Do we always understand good and evil clearly and the way God does?  The answer to that is simply no.  Most of the time we do not understand it that clearly.  Our understanding is shaped by our history and our culture as James R. Lowell pointed out it so well in his poem Once to Every Man and Nation:  “New occasions teach new duties, time makes ancient good uncouth”.  And then sometimes new occasions and new times do not.  I will let you put your own list together.

We as humans have a long well established nearly universal habit of judging prematurely.  When Jenner introduced the concept of vaccinations, scathing condemnation was heaped upon him.  It is estimated that nearly 100 million lives have been saved because of him.  When the board of the St.
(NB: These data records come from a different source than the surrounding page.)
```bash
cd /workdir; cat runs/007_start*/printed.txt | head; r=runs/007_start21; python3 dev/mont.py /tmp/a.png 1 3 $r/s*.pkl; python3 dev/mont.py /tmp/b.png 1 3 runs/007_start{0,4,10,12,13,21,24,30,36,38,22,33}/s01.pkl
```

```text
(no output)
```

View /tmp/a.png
Thomas Church in Leipzig had to hire J.S. Bach as their organist and choir master because their first choice turned them down, they lamented that they had had to hire a second rate composer.

Related to the above is the issue of unintended consequences.  Have you ever read a list of the predictions that have been made about the future?  They are fun to read.  We seldom have a clue.  When Dwight Eisenhower started the interstate highway system, he wanted to create the means for evacuating densely populated areas quickly in case of a disaster.  Well we have thousands and thousands of miles of interstates today, and we cannot evacuate highly populated areas much more quickly today than we could then.  On the other hand, I doubt he could have seen the suburban sprawl that they would create, or the proliferation of cars or the weakening of public transportation.  The truth is we seldom see clearly the consequences of a development or action in individual lives or society until long after the fact.

When I look at the church and world today and then look at history, I wonder what future generations will say about the issues that so bitterly divide us?  How will things be judged?  I suspect that we come closer to where Jesus wants us by truly loving and listening to one another rather than by condemning one another and being so sure we have the answer to what God wants.

You cannot injure, weed out or punish only one person.  When you injure, weed out or punish one, you affect others.  I refer you to John Donne’s poem For Whom the Bell Tolls.

Jesus said a lot about sinners judging sinners.  He said something about taking the log out of your own eye before taking the spec from the other’s eye.

Here is a wonderful story that throws some light on all of this.  In his book, The Road to Daybreak, Henri Nouwen recounts it.  A four year old girl found a dead sparrow in front of the living room window.  The little bird had killed itself by flying into the window glass.  When she saw it, she was both deeply disturbed and greatly intrigued.  She asked her father, “Where is the bird now?”  Her father said he did not know.  She then asked where it was now, and he said that all birds return to the earth.  The little girl wanted to bury the bird so the family got a box and gathered to bury it.  After it was buried, her father asked if she wanted to pray.  “Yes” she said.  Telling her sister to bow her head and fold her hands, she prayed: “Dear God, we have buried this little sparrow.  Now you be good to her—or I will kill you.  Amen.”

Nouwen said that that story told so much about the human heart—compassionate, but cruel and ready to kill when threatened.

Blaise Pascal commented on the human tendency evil to slip into even the best of qualities in this way:  “Discourses on humility are sources of pride to the vain.  Few men speak humbly of humility.”

When we look truly at our own hearts what do we see?  How do we handle the weeds?

Is this the last word on good and evil, and what we are to do about it?  No.

But let this parable enter your reality and upend it just a bit.